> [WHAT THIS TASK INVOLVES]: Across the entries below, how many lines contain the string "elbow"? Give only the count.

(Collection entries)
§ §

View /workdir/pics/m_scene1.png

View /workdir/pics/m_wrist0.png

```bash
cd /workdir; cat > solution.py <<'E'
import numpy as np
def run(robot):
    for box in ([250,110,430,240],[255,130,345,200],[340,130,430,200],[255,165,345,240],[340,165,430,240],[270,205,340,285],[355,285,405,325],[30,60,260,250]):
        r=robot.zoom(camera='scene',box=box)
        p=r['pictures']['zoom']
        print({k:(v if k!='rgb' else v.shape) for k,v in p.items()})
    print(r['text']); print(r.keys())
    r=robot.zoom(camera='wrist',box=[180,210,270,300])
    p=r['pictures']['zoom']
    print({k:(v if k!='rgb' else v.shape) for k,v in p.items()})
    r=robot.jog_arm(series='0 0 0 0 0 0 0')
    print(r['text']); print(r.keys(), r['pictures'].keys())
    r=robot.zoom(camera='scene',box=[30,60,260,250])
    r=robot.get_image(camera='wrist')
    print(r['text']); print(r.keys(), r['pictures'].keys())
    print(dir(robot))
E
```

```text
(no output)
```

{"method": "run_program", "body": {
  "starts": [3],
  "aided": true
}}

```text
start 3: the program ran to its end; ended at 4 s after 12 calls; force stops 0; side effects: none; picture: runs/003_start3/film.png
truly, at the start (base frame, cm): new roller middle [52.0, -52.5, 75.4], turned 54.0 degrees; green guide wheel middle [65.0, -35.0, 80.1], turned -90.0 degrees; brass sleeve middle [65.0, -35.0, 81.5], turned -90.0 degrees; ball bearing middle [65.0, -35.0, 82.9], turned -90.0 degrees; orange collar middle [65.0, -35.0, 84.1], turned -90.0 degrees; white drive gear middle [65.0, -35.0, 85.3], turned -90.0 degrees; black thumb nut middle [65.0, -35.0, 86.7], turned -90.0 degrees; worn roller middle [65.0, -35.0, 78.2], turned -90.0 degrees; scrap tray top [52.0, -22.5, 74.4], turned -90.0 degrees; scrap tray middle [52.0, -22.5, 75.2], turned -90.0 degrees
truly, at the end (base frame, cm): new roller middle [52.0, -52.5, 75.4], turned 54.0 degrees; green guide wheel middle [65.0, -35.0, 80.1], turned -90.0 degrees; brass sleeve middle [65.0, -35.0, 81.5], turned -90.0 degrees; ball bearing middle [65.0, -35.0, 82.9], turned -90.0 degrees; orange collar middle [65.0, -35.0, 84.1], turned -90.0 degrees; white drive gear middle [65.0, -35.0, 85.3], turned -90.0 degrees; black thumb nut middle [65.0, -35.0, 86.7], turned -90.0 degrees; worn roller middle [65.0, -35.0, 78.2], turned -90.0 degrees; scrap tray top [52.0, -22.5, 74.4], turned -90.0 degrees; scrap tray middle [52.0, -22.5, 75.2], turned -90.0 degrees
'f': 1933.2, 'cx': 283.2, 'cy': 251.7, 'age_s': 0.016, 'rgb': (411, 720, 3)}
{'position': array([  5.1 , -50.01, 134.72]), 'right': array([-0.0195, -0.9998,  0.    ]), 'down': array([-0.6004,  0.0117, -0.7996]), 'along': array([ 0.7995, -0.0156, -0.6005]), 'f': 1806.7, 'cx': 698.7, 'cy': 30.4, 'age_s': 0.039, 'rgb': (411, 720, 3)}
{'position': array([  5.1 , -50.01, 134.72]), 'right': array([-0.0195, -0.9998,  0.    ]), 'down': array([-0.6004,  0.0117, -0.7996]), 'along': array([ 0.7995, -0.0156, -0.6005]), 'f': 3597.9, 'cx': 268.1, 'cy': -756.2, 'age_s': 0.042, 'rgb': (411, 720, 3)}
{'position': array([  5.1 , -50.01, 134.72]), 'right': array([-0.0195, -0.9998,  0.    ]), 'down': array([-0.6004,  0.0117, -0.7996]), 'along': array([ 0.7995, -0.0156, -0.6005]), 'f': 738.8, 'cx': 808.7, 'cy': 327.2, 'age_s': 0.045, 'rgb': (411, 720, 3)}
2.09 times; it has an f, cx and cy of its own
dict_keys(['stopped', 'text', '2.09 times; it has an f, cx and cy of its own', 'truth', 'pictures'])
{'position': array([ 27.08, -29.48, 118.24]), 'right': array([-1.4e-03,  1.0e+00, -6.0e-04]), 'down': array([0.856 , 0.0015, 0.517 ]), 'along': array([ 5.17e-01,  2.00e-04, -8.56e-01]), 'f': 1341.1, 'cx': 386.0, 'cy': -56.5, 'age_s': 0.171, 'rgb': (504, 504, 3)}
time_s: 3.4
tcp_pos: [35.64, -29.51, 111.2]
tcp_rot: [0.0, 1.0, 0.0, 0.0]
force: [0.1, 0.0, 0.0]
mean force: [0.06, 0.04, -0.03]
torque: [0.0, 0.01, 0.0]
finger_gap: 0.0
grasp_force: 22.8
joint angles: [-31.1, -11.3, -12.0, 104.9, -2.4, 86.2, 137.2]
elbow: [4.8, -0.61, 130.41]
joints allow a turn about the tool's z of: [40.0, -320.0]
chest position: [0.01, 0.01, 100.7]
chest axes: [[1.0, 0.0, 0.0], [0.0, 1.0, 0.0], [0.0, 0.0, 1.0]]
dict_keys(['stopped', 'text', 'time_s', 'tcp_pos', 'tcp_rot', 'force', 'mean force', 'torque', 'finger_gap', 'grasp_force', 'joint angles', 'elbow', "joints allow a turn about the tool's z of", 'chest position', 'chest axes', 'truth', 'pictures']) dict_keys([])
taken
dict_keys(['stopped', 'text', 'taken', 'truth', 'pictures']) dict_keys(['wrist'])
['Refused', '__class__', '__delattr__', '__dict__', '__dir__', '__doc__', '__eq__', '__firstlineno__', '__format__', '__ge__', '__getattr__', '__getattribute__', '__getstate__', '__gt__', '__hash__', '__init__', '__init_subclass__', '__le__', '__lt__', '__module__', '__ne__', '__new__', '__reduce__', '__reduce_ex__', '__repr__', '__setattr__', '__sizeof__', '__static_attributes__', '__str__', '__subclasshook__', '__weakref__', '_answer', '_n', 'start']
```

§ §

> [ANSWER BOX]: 2